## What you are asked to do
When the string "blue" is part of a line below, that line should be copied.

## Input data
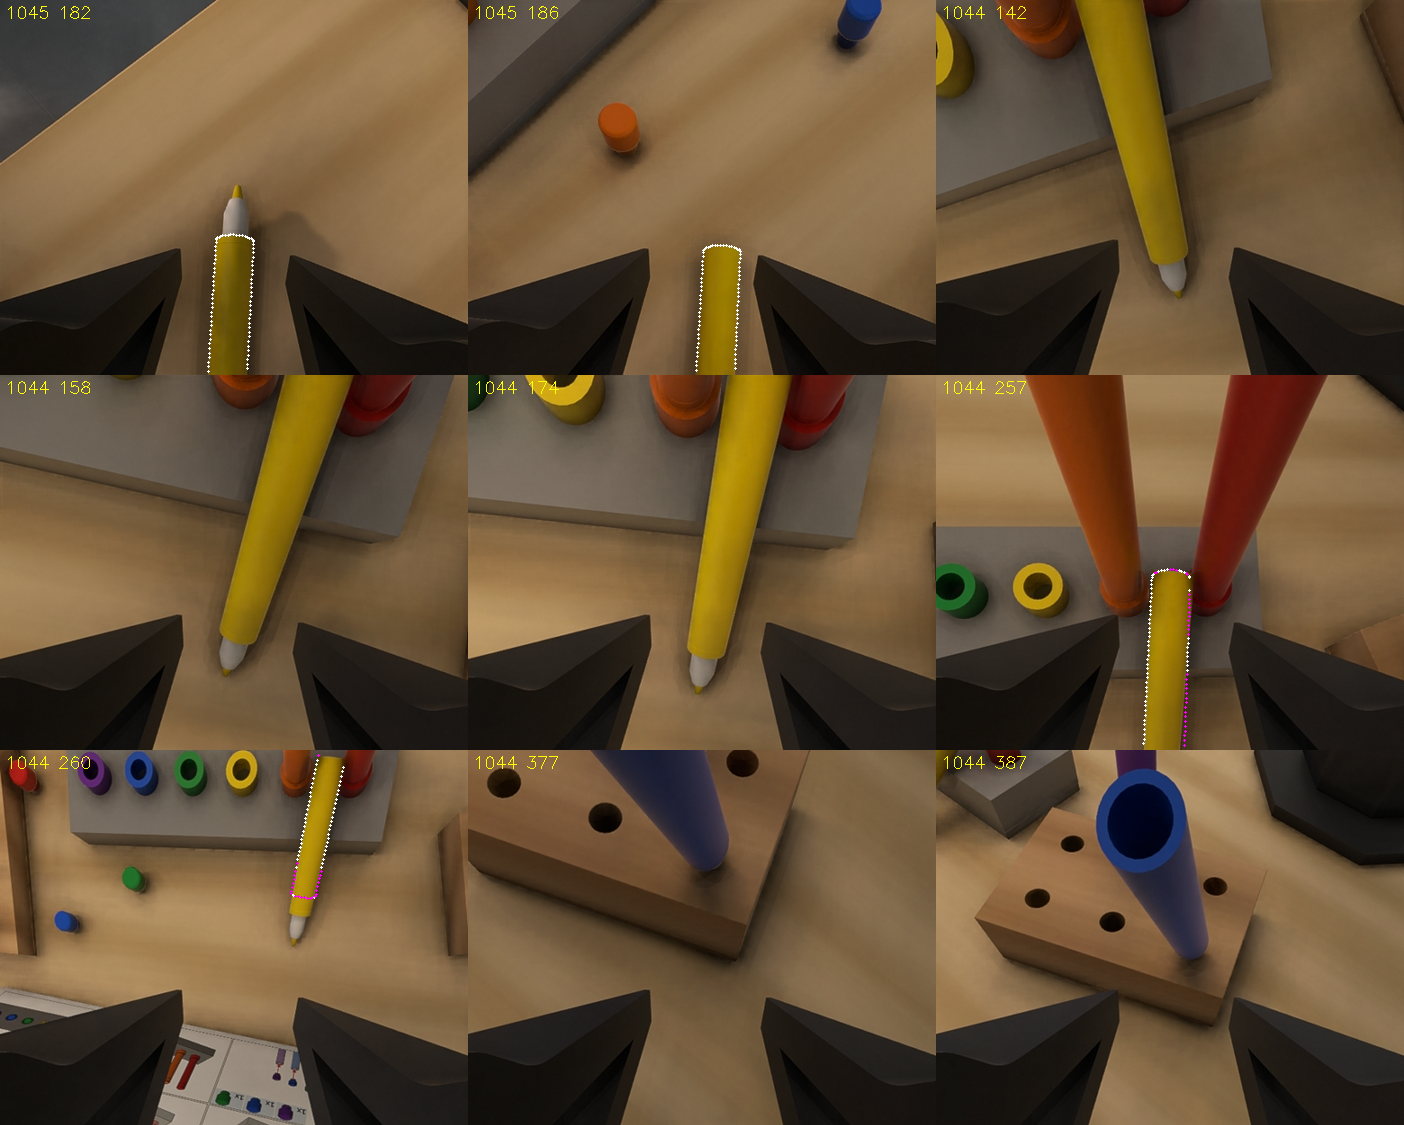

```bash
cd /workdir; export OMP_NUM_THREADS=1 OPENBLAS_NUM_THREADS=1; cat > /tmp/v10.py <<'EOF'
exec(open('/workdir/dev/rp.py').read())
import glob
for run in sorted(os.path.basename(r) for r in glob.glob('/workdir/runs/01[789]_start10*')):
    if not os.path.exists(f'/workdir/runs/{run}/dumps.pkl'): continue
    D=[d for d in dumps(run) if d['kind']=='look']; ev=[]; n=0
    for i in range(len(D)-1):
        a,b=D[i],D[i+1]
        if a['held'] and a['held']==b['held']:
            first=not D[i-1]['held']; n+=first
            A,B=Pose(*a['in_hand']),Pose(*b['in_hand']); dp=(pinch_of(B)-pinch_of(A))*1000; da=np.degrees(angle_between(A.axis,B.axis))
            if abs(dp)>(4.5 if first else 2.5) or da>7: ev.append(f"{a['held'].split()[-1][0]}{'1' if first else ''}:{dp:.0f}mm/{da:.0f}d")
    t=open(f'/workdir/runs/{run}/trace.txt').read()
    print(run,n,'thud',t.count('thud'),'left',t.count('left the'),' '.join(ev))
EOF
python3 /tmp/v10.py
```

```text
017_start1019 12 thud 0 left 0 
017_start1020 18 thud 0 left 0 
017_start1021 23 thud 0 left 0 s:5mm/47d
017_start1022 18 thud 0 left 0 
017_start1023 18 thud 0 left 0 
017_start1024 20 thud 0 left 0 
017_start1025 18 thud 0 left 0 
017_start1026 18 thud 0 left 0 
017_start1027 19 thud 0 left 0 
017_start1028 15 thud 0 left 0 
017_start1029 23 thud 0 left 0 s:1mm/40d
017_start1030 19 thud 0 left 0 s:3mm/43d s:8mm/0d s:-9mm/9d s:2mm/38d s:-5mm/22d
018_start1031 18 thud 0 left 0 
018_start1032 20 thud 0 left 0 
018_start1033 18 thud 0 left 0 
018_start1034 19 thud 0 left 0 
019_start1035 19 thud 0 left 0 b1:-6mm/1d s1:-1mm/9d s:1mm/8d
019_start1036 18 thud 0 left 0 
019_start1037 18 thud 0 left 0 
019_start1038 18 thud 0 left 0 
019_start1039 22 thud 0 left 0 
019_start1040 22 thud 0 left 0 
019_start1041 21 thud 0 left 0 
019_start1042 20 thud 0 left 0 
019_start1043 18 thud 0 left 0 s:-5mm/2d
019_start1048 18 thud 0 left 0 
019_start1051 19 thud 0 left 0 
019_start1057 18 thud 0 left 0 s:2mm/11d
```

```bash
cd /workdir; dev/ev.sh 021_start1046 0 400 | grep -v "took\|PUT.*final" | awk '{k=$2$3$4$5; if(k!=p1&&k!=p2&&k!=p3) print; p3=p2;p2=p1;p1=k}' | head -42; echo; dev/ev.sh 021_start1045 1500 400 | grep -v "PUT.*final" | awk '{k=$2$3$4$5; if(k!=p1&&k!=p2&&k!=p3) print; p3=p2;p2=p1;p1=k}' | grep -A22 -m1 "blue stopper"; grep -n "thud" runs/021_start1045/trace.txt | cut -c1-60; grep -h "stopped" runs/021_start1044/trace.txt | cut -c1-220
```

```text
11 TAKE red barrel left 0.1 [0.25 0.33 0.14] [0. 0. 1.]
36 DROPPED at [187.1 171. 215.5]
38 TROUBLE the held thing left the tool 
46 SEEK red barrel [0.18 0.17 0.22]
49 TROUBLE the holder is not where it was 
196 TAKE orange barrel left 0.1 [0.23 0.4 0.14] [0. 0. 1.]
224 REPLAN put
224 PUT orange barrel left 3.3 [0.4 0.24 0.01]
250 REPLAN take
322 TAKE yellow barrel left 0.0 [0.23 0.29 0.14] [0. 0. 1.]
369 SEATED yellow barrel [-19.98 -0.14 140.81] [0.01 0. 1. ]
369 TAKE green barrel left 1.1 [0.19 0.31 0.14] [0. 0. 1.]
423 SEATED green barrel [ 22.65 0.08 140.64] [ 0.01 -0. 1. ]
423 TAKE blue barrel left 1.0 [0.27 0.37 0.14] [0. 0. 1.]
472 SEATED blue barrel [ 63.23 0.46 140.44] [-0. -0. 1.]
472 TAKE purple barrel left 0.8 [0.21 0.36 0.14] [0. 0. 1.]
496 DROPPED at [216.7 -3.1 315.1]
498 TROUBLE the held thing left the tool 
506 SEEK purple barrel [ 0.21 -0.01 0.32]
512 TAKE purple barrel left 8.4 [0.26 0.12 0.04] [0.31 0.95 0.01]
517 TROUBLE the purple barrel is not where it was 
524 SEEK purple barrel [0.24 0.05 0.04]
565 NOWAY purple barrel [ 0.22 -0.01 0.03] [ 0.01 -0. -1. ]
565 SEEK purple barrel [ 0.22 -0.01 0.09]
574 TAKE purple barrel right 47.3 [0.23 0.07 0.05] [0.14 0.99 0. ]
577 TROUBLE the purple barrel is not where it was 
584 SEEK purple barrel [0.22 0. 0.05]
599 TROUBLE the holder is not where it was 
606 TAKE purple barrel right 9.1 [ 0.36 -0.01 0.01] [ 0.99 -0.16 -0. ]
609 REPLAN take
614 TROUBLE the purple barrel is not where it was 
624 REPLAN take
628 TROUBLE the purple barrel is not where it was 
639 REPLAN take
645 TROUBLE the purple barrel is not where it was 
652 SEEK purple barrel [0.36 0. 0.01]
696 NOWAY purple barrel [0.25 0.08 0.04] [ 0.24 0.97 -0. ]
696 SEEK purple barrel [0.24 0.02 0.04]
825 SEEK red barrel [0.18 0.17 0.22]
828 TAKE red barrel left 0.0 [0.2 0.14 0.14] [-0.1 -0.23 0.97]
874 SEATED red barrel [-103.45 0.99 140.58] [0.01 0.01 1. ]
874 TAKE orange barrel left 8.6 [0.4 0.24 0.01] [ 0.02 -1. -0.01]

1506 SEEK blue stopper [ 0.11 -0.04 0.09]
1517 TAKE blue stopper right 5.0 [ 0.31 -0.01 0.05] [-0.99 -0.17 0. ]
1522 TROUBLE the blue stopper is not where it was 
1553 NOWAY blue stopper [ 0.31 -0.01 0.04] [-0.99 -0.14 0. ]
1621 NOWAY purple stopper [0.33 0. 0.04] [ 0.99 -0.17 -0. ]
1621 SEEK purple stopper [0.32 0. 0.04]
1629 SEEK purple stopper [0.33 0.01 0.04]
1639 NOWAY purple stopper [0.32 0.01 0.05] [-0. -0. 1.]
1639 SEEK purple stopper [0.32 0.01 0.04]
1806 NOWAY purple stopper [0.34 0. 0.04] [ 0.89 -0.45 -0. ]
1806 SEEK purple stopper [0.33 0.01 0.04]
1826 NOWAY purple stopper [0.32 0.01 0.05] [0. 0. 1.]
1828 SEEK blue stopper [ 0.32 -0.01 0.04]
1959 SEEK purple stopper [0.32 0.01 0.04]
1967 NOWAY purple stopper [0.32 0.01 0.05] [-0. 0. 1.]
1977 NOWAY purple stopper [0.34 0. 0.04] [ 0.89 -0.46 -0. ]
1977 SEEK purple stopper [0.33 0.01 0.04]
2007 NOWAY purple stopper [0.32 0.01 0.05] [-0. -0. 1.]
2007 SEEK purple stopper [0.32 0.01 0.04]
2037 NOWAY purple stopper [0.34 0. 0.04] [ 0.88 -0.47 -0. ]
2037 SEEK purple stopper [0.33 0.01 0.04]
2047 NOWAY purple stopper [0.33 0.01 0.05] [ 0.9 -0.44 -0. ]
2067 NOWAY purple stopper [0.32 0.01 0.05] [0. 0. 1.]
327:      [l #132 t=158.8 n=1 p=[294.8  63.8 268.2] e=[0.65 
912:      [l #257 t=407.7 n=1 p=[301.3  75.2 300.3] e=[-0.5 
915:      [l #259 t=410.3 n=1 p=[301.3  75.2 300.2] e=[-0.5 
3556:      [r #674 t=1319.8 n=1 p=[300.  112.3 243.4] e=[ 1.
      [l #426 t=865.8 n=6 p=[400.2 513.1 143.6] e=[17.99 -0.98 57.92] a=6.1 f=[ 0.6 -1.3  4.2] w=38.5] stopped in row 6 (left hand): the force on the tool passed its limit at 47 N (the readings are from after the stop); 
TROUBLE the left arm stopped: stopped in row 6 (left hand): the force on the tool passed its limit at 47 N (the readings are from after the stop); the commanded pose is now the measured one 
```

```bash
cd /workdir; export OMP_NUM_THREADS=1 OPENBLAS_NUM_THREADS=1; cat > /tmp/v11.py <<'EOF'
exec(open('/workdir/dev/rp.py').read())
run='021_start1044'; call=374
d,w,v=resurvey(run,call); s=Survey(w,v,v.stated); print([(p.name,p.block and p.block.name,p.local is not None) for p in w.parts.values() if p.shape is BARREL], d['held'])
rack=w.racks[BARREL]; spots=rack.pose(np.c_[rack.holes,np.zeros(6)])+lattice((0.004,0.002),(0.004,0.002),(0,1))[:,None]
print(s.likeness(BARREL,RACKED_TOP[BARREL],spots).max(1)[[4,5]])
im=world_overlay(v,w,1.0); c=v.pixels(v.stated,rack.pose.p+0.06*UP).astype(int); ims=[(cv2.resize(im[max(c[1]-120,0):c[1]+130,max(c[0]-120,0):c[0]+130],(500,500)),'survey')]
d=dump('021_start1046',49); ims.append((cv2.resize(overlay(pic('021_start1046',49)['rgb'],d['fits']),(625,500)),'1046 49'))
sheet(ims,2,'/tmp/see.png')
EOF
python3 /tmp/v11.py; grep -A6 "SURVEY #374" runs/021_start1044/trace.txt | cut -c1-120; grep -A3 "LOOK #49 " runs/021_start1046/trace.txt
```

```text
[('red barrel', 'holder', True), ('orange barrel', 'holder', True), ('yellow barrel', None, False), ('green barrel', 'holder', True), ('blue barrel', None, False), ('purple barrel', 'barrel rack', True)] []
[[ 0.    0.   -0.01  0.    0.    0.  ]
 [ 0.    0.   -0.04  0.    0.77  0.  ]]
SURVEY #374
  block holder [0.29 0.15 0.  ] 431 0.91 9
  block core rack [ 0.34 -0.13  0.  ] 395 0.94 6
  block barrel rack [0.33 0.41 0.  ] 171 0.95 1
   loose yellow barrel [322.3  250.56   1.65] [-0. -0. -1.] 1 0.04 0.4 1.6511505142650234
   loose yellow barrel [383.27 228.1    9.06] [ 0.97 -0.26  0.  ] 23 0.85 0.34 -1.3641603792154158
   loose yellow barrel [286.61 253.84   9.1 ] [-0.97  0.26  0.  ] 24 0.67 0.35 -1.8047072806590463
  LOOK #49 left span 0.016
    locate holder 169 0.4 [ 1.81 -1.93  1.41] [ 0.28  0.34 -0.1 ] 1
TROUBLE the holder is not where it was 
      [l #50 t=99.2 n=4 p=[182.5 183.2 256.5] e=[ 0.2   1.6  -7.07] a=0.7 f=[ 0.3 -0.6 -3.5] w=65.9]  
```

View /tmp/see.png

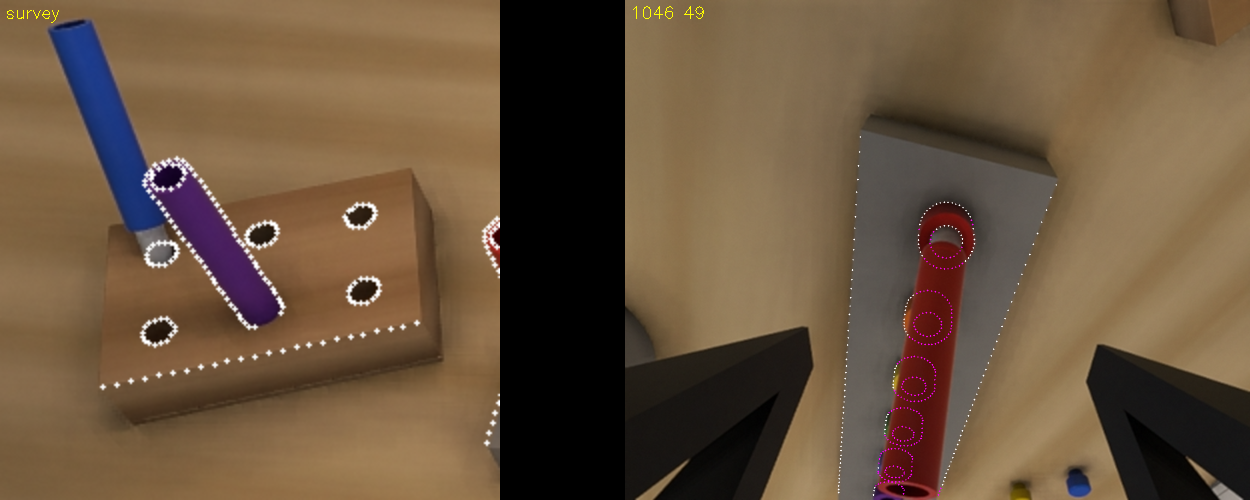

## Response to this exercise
cd /workdir; dev/ev.sh 021_start1046 0 400 | grep -v "took\|PUT.*final" | awk '{k=$2$3$4$5; if(k!=p1&&k!=p2&&k!=p3) print; p3=p2;p2=p1;p1=k}' | head -42; echo; dev/ev.sh 021_start1045 1500 400 | grep -v "PUT.*final" | awk '{k=$2$3$4$5; if(k!=p1&&k!=p2&&k!=p3) print; p3=p2;p2=p1;p1=k}' | grep -A22 -m1 "blue stopper"; grep -n "thud" runs/021_start1045/trace.txt | cut -c1-60; grep -h "stopped" runs/021_start1044/trace.txt | cut -c1-220
423 TAKE blue barrel left 1.0 [0.27 0.37 0.14] [0. 0. 1.]
472 SEATED blue barrel [ 63.23 0.46 140.44] [-0. -0. 1.]
1506 SEEK blue stopper [ 0.11 -0.04 0.09]
1517 TAKE blue stopper right 5.0 [ 0.31 -0.01 0.05] [-0.99 -0.17 0. ]
1522 TROUBLE the blue stopper is not where it was 
1553 NOWAY blue stopper [ 0.31 -0.01 0.04] [-0.99 -0.14 0. ]
1828 SEEK blue stopper [ 0.32 -0.01 0.04]
[('red barrel', 'holder', True), ('orange barrel', 'holder', True), ('yellow barrel', None, False), ('green barrel', 'holder', True), ('blue barrel', None, False), ('purple barrel', 'barrel rack', True)] []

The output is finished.